In Ireland, the Low Pay Commission is the statutory body established under the National Minimum Wage (Low Pay Commission) Act 2015, to examine the national minimum hourly rate of pay and to make an annual recommendation to the Minister. The Commission is tasked with ensuring that all recommendations are evidence based, fair and sustainable, and do not create significant adverse consequences for employment or competitiveness.
The Commission submitted its first report in July 2015. Its recommendation to increase the minimum wage from €8.65 to €9.15 per hour was accepted by Government and the increase came into effect on 1st January 2016. The Commission’s second report was submitted to Government in July 2016 and the recommendation made by the Commission for an increase to €9.25 per hour was approved by Government in the context of Budget 2017. The increase came into effect on 1st January last. The next review of the minimum wage is underway and the closing date for submissions to the Commission falls this week.
The Living Wage must be seen as a voluntary societal initiative centred on the social, business and economic case to ensure that, wherever it can be afforded, employers will pay a rate of pay that provides an income that is sufficient to meet an individual’s basic needs, such as housing, food, clothing, transport and healthcare. The Living Wage has no legislative basis and is therefore not a statutory entitlement. This is different to the National Minimum Wage which is a statutory entitlement and has a legislative basis.

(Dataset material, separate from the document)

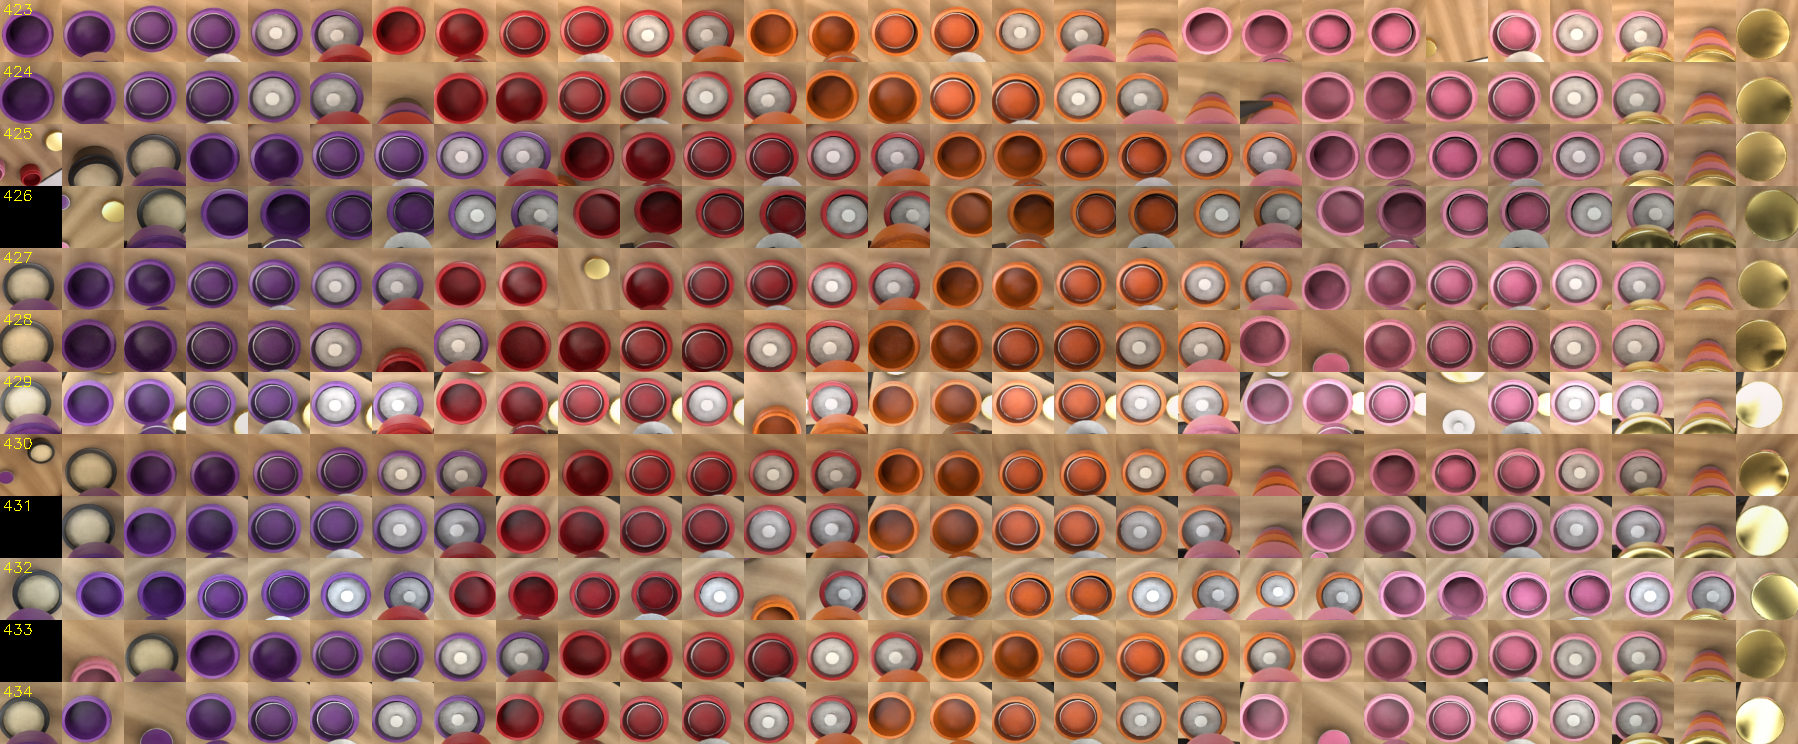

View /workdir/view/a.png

Deputy you will be aware of the existence of a number of other wage setting mechanisms that were legislated for in recent years to assist workers in sectors that were traditionally characterised as low paid. Orders made under these provisions can set minimum rates that are higher than the national minimum wage.
The Industrial Relations (Amendment) Act 2012 provides for a revised framework for the making of Employment Regulation Orders.
A Joint Labour Committee (JLC) discuss and agree proposals for terms and conditions to apply to specified grades or categories of workers in the sector concerned. When it reaches agreement on such proposals for terms and conditions, the JLC publishes details and invites submissions from interested parties. If, after consideration of any submissions received, the Committee adopts the proposals it will submit them to the Labour Court for consideration.
The Labour Court will then make a decision on the adoption of the proposals. If the Court decides they should be adopted it will forward a copy of the proposals to the Minister. If it is considered appropriate to do so, an Employment Regulation Order giving effect to such proposals will be made by the Minister.
There are JLCs for the following sectors - Agriculture; Security; Retail Grocery and Allied Trades; Hairdressing; Contract Cleaning and Catering.
Two Employment Regulation Orders relating to the Security and Contract Cleaning Sectors came into effect on October 1st 2015. (An amended ERO for the Contract Cleaning Sector was made in October 2016).
The Industrial Relations (Amendment) Act 2015 provides for a mechanism whereby, at the request, separately or jointly from organisations substantially representative of employers and/or of worker, the Labour Court can initiate a review of pay and pension and sick pay entitlements of a class, type or group of workers in particular sector.
If deemed appropriate the Labour Court can make a recommendation to the Minister on the matter. If satisfied that the process provided for in the 2015 Act has been complied with by the Labour Court, the Minister will make a Sectoral Employment Order. Where such an Order is made it will be binding across the sector to which it relates, and will be enforceable via the Workplace Relations Commission.
The 2015 Act also provides for the reintroduction of a mechanism for the registration of employment agreements between an employer or employers and trade unions governing terms and conditions in individual enterprises. Such agreements, known as Registered Employment Agreements (REAs), are legally binding on the subscribing parties.